Ethan waited for me in front of the rickety old office that perched on the rocks at the very edge of the wharf. He carried a thermos and was bundled in a yellow slicker, big black boots, and a wool watch cap.
He was bulky, broad-shouldered, with creases around his eyes as if he spent his time peering into far distances. What I could see of his face was dark-skinned and clean-shaven.
I minced over to him cautiously. The soles of my boots clicked uselessly on the stone. They could be magnetized at need, but little good that did me here. He was laughing at me.
“Still got space legs,” he said. He looked like he was enjoying my awkwardness, and I seethed. He was always teasing me when we were kids. He was handsome now and looked like he knew it, but he was just as infuriating. “When did you make landfall?”
“Three months ago,” I said. Quarantine and mandatory re-immersion had taken that long. Once Earthside, I had to meet with my grandfather’s attorneys and go over the will.
He snorted. “Took you long enough.”
I didn’t bother to reply. He had clearly never been off-world and didn’t understand about launch windows and transfer points. He turned to give me an assessing look. I flushed and straightened under his gaze.

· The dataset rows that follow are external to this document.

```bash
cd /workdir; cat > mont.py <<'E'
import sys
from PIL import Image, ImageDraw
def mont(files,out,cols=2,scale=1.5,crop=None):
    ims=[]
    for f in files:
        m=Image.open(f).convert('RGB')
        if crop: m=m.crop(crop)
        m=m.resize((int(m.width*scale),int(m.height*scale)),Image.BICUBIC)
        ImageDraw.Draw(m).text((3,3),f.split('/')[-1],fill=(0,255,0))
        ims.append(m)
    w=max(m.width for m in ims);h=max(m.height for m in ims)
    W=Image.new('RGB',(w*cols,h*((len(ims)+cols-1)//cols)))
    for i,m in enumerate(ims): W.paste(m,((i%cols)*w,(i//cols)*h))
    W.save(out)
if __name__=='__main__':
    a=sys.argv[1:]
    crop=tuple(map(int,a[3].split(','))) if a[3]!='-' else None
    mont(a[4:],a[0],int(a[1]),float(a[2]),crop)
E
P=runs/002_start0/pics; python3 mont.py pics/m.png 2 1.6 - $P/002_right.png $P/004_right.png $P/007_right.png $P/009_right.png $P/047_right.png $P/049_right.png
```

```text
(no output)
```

“My, you’ve grown, Skinny,” he said, using his old nickname for me. I had been a gangly child, all arms and legs. Space and zero-g had only accentuated that. I managed to raise an eyebrow and give it back to him.
“Same with you, Pudge. Still the same jerkface kid you always were.”
He just laughed, as if he knew his needling got to me. “Come on into the office. My mom wants to say hi.”
He took the duffle bag from me and hefted it easily with a look of surprise. “This is all you’ve got?”
It was half my height and stuffed solid with my worldly possessions. I had taken little with me when I left Earth, and had accrued not much more. When every kilo is an extravagance, spacers learn to live lean.
“Yes,” I said stiffly. “I travel light.”
To my surprise, he said, “I hear that.” There was a weighted undertone to his voice that made me wonder, but he didn’t say anything more. I followed him into the office, and breathed a sigh when he closed the door on the winter day. The office was warm and well lit. Old charts were hung haphazardly on the wall in between sophisticated and modern transmitting and depth-sounding equipment. My eyes were drawn to the ancient twentieth-century phone that hung on the wall. Its twin was in the kitchen of the house on Tern Island. Mrs Dawes, the housekeeper, used to use the phone to call the office to put in the weekly grocery order.
Mrs Cardenas bustled out of the back room, a smile of pure delight gracing her broad face. She was a short, wide black woman, her hair only lightly frosted with gray.
“Little Beatriz, how you’ve grown. Come here, girl, let me give you a hug.”
“Mrs Cardenas, it’s wonderful to see you again.” I hugged her back with delight. She had been so kind to a small, frightened child and a surly teenager – I felt a pang at the way I had thrust her out of my memory along with the rest of my childhood. She hadn’t deserved that.